Melissa Chadburn | Longreads | April 1, 2019 | 3,024 words
Posted inEssays & Criticism, Feature, Featured, Nonfiction, Story, Unapologetic Women

Honey Bees, Worker Bees, and the Economic Violence of Land Grabs

Melissa Chadburn challenges her own belief that environmental justice issues are reserved for people of privilege.
Don Farrall / Getty, Photo illustration by Katie Kosma

Melissa Chadburn | Longreads | April 2019 | 12 minutes (3,024 words)

This essay was supported by the Economic Hardship Reporting Project, a journalism nonprofit organization.

“One bad thing about me is that I don’t give a shit about the environment.” That’s what I told my smart, edgy friend when we were walking to get coffee one day. I admitted that I suck at recycling, and that what I care about is workers, “not like, being vegan and shit.”

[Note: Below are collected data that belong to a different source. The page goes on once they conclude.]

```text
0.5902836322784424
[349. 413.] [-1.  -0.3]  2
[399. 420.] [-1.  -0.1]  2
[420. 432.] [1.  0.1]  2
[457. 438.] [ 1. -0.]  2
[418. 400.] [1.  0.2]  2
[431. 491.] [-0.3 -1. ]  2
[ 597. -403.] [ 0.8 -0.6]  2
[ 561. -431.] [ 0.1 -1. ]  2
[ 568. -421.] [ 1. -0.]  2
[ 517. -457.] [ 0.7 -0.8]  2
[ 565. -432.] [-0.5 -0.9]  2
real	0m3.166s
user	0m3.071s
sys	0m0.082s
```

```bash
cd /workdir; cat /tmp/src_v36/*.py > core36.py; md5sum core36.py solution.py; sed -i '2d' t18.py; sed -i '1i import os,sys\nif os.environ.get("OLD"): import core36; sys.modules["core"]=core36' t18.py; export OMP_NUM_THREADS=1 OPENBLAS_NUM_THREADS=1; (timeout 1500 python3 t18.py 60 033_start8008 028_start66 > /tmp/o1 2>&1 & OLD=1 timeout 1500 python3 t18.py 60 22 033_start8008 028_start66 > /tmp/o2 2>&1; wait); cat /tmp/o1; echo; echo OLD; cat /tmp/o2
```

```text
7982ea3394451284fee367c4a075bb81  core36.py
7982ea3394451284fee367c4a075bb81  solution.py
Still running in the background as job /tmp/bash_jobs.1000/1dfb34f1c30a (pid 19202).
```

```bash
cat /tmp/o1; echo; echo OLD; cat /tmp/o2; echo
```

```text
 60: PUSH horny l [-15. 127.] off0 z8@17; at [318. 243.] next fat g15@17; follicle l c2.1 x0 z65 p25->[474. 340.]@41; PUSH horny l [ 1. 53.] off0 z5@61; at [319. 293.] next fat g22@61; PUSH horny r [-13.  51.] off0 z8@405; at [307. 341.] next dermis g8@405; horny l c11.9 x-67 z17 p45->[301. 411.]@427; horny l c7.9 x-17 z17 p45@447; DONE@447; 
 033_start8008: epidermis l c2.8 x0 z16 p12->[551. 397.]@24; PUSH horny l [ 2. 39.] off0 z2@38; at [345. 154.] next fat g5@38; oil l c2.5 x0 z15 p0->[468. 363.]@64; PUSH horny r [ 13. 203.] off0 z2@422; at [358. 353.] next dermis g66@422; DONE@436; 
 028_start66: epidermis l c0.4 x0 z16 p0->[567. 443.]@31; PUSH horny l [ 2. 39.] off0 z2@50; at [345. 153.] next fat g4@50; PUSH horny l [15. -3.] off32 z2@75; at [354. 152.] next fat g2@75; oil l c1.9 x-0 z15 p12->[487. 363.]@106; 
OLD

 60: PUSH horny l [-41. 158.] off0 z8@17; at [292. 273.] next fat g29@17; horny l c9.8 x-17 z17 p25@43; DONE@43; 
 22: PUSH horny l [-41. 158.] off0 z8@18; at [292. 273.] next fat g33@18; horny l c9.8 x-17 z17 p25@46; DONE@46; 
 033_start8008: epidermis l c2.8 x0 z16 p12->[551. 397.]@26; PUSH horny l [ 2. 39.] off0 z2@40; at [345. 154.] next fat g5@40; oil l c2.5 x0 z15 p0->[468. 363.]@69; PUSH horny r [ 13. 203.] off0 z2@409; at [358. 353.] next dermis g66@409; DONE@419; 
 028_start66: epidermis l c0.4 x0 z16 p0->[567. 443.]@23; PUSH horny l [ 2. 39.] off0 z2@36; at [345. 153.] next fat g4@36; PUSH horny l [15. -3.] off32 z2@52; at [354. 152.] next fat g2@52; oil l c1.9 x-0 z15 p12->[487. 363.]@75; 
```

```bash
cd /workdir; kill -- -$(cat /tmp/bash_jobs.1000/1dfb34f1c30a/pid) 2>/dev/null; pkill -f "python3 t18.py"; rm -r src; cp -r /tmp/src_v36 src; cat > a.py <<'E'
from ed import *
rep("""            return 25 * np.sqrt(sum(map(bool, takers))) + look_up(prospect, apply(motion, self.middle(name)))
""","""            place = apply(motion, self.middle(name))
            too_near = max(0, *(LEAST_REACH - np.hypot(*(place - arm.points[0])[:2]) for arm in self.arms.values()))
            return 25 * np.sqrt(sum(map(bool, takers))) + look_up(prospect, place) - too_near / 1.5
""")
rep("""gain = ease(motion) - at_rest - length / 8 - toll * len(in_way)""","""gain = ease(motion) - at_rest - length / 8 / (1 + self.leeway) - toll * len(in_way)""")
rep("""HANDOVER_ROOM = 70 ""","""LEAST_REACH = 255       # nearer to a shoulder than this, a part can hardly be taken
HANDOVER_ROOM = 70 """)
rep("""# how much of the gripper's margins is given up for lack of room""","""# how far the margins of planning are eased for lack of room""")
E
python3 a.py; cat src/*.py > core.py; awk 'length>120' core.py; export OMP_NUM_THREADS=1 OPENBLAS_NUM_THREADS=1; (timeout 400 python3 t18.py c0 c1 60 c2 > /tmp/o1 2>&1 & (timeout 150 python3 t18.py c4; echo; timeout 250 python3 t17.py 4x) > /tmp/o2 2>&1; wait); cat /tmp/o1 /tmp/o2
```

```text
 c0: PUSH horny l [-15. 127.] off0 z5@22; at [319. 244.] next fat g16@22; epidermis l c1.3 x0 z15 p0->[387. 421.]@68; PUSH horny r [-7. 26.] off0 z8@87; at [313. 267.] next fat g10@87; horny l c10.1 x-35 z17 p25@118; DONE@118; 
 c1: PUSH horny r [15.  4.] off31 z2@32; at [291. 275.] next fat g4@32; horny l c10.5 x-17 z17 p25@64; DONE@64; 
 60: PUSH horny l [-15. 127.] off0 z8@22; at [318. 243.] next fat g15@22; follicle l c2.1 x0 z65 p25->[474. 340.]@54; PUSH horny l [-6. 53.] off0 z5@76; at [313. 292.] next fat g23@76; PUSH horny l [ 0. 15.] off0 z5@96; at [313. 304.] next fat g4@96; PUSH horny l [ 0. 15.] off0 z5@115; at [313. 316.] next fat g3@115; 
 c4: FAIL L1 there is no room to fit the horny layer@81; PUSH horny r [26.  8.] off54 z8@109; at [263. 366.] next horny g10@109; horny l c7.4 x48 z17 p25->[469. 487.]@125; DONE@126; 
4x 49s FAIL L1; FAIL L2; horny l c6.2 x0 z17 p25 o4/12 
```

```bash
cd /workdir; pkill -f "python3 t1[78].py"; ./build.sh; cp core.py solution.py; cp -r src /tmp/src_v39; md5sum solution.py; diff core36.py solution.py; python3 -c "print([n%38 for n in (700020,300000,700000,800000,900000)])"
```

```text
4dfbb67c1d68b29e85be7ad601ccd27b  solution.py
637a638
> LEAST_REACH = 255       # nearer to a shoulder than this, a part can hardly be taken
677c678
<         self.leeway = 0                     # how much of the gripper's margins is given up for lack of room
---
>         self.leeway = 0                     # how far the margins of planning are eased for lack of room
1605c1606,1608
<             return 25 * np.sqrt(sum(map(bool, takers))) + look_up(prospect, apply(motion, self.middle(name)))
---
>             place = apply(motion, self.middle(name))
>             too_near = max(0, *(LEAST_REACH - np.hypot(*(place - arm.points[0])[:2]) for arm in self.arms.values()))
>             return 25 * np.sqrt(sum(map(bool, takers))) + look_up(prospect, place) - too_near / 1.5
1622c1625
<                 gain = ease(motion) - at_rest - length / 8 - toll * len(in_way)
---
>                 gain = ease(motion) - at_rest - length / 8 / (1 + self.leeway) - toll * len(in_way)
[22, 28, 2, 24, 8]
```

“Yea fuck those bumper stickers with the panda on them,” she replied.

The truth is I didn’t think those worries were for me, the type of planning and research it takes to be green. That was a concern for people living a different quality of life, people who carried around large glass bottles filled with distilled water, ladies in lululemon pants who consistently applied Burt’s bees lip balm, ate cacao energy balls, and drove hybrid vehicles. No, caring about the planet was off limits for me.